WASHINGTON — More than 180 demonstrators, including five from Arkansas, were arrested Wednesday on the steps of the U.S. Capitol while protesting Congress’ inaction on immigration legislation.

Maria Meneses, 19, of Little Rock; Diana Pacheco, 20, of Little Rock; Xiomara Caldera, 20, of Springdale; Armando Reyes, 22, of Rogers; and Michel Rangel, 24, of Rogers were briefly detained.

Meneses and Pacheco, beneficiaries of the Deferred Action for Childhood Arrivals program, were brought to the United States as children and are here illegally. They fear deportation.

A spokesman for the U.S. Capitol Police said the protesters were charged with violating D.C. code Section 22-1307, which prohibits crowding, obstructing or incommoding.

The Washington, D.C., code makes it illegal to block the entrance to any public place once law enforcement personnel have instructed people to move.

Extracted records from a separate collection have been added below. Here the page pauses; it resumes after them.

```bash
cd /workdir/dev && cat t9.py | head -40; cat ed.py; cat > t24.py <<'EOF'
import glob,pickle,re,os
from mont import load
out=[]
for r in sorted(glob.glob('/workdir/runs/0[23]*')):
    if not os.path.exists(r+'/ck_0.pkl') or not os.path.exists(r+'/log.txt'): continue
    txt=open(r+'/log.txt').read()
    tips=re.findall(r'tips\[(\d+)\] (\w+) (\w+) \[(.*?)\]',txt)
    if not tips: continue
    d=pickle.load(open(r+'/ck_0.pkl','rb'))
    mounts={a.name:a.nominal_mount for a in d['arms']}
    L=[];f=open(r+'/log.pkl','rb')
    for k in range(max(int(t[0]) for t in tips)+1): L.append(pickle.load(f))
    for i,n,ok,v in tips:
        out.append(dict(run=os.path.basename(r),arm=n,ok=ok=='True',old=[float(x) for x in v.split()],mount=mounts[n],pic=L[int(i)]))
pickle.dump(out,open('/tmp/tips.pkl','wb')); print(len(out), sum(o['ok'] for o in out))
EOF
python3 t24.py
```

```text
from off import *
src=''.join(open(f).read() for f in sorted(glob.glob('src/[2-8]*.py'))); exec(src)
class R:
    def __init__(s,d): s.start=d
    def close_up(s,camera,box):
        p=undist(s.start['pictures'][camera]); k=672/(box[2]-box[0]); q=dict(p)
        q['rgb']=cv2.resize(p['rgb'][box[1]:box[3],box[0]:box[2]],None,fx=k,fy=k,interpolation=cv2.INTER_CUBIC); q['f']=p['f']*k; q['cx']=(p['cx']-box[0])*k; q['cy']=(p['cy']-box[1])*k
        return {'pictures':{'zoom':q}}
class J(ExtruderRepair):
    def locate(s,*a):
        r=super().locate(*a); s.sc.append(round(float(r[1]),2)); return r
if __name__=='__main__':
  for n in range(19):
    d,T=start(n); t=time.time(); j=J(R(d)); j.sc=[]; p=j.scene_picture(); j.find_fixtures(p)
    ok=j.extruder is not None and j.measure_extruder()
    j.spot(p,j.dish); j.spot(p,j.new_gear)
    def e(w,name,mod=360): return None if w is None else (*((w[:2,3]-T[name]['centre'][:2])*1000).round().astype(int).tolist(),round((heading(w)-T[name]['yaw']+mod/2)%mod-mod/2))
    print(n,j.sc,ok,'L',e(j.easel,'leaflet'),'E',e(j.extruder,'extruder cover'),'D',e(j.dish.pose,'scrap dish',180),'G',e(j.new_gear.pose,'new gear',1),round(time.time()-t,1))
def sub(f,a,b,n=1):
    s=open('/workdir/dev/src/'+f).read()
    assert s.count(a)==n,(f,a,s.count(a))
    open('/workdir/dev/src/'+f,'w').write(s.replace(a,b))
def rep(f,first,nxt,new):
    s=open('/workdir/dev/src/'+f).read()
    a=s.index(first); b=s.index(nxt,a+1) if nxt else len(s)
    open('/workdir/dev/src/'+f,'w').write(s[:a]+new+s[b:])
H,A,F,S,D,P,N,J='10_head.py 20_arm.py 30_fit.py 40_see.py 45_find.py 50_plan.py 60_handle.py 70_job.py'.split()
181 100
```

The code also makes it illegal “to engage in a demonstration in an area where it is otherwise unlawful to demonstrate and to continue or resume engaging in a demonstration after being instructed by a law enforcement officer to cease engaging in a demonstration.”

Uniformed police officers stood on the stairs above the sitting protesters, gently leading them away.

“They were warned to cease and desist their unlawful demonstration activities,” a police spokesman said.

Those wishing to be arrested wore green armbands and portrayed their protests as acts of civil disobedience.

Rather than having them stand trial, law enforcement officials allowed the protesters to “post and forfeit collateral.”

By paying a $50 penalty, protesters obtained “a full and final resolution of the criminal charge.” Under the law, each walked away without a criminal conviction.

While their protest charges have been resolved, the long-term status of Meneses and Pacheco is uncertain.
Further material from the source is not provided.